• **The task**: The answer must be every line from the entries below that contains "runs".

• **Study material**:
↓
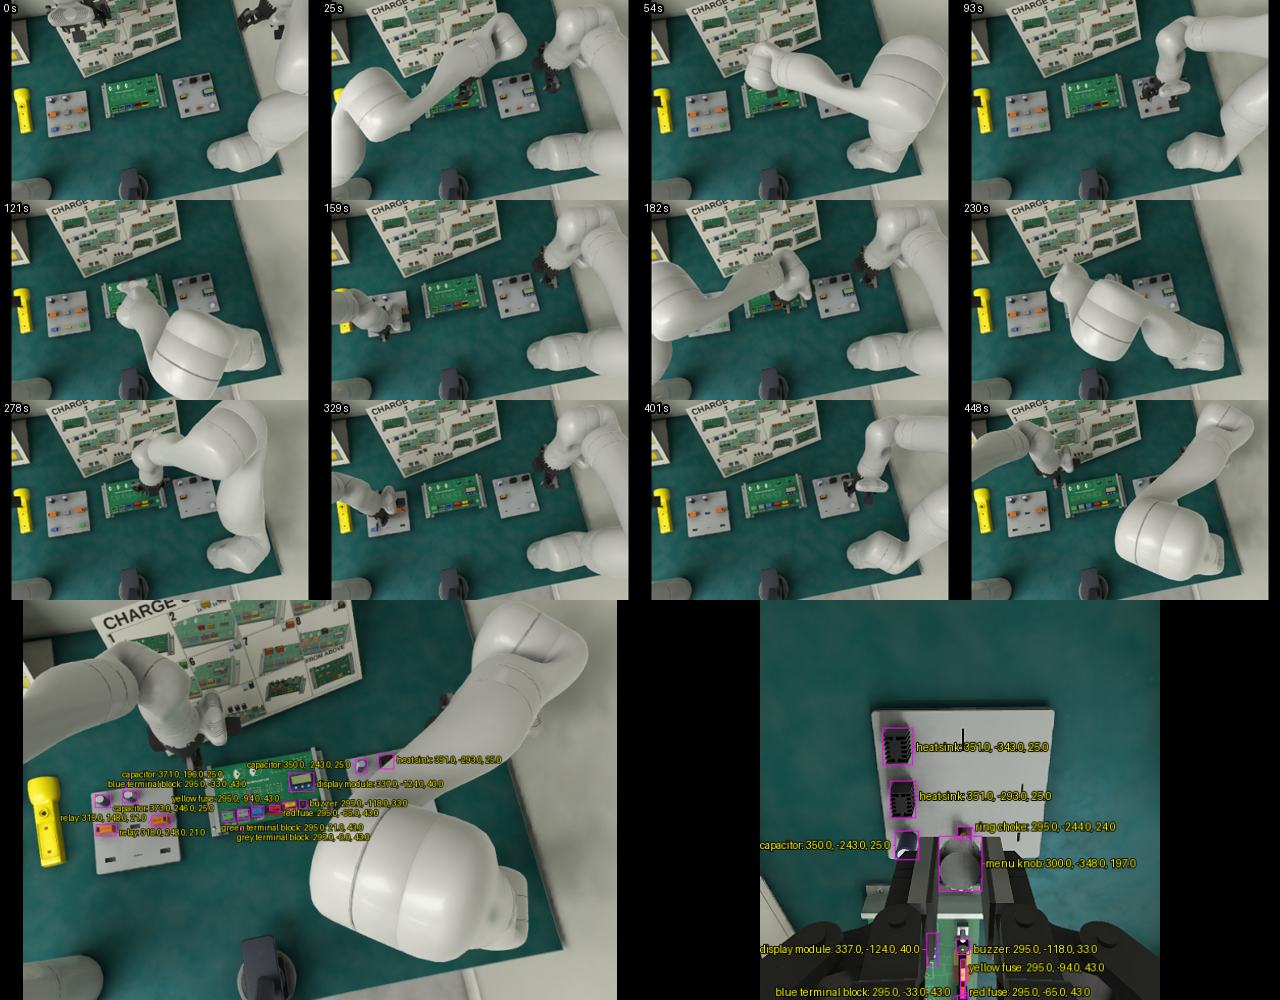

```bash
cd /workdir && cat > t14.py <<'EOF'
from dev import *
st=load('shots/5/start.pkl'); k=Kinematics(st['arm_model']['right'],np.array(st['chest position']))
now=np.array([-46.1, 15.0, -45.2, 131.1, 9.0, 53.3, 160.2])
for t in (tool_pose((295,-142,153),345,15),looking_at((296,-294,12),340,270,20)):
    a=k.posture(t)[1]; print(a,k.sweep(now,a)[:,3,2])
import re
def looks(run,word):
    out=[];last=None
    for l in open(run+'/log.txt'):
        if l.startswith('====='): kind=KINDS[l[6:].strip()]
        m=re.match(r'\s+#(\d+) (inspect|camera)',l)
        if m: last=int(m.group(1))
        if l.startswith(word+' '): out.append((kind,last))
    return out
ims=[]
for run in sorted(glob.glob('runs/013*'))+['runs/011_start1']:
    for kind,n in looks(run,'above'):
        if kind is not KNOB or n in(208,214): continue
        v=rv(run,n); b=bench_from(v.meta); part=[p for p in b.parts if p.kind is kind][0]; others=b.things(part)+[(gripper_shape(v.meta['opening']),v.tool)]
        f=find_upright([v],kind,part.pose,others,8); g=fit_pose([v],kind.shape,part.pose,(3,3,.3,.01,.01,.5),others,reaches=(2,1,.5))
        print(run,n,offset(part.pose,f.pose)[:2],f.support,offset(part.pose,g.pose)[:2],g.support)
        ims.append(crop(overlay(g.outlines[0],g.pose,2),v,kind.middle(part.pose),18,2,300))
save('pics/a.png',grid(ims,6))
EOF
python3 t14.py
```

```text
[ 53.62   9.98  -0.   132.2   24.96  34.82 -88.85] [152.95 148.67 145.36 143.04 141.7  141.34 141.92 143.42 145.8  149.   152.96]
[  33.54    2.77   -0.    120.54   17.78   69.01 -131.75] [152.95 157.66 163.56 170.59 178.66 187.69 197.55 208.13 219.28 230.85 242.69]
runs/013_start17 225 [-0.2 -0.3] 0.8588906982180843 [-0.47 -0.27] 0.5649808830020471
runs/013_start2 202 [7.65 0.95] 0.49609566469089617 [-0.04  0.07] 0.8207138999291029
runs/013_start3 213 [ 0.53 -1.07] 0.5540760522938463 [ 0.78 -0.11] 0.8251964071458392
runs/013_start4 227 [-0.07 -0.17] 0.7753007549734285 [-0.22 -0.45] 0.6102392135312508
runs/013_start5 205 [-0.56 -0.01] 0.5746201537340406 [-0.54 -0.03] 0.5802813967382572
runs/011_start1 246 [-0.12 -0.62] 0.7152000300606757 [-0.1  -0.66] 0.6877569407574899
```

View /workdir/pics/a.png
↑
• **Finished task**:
for run in sorted(glob.glob('runs/013*'))+['runs/011_start1']:
runs/013_start17 225 [-0.2 -0.3] 0.8588906982180843 [-0.47 -0.27] 0.5649808830020471
runs/013_start2 202 [7.65 0.95] 0.49609566469089617 [-0.04  0.07] 0.8207138999291029
runs/013_start3 213 [ 0.53 -1.07] 0.5540760522938463 [ 0.78 -0.11] 0.8251964071458392
runs/013_start4 227 [-0.07 -0.17] 0.7753007549734285 [-0.22 -0.45] 0.6102392135312508
runs/013_start5 205 [-0.56 -0.01] 0.5746201537340406 [-0.54 -0.03] 0.5802813967382572
runs/011_start1 246 [-0.12 -0.62] 0.7152000300606757 [-0.1  -0.66] 0.6877569407574899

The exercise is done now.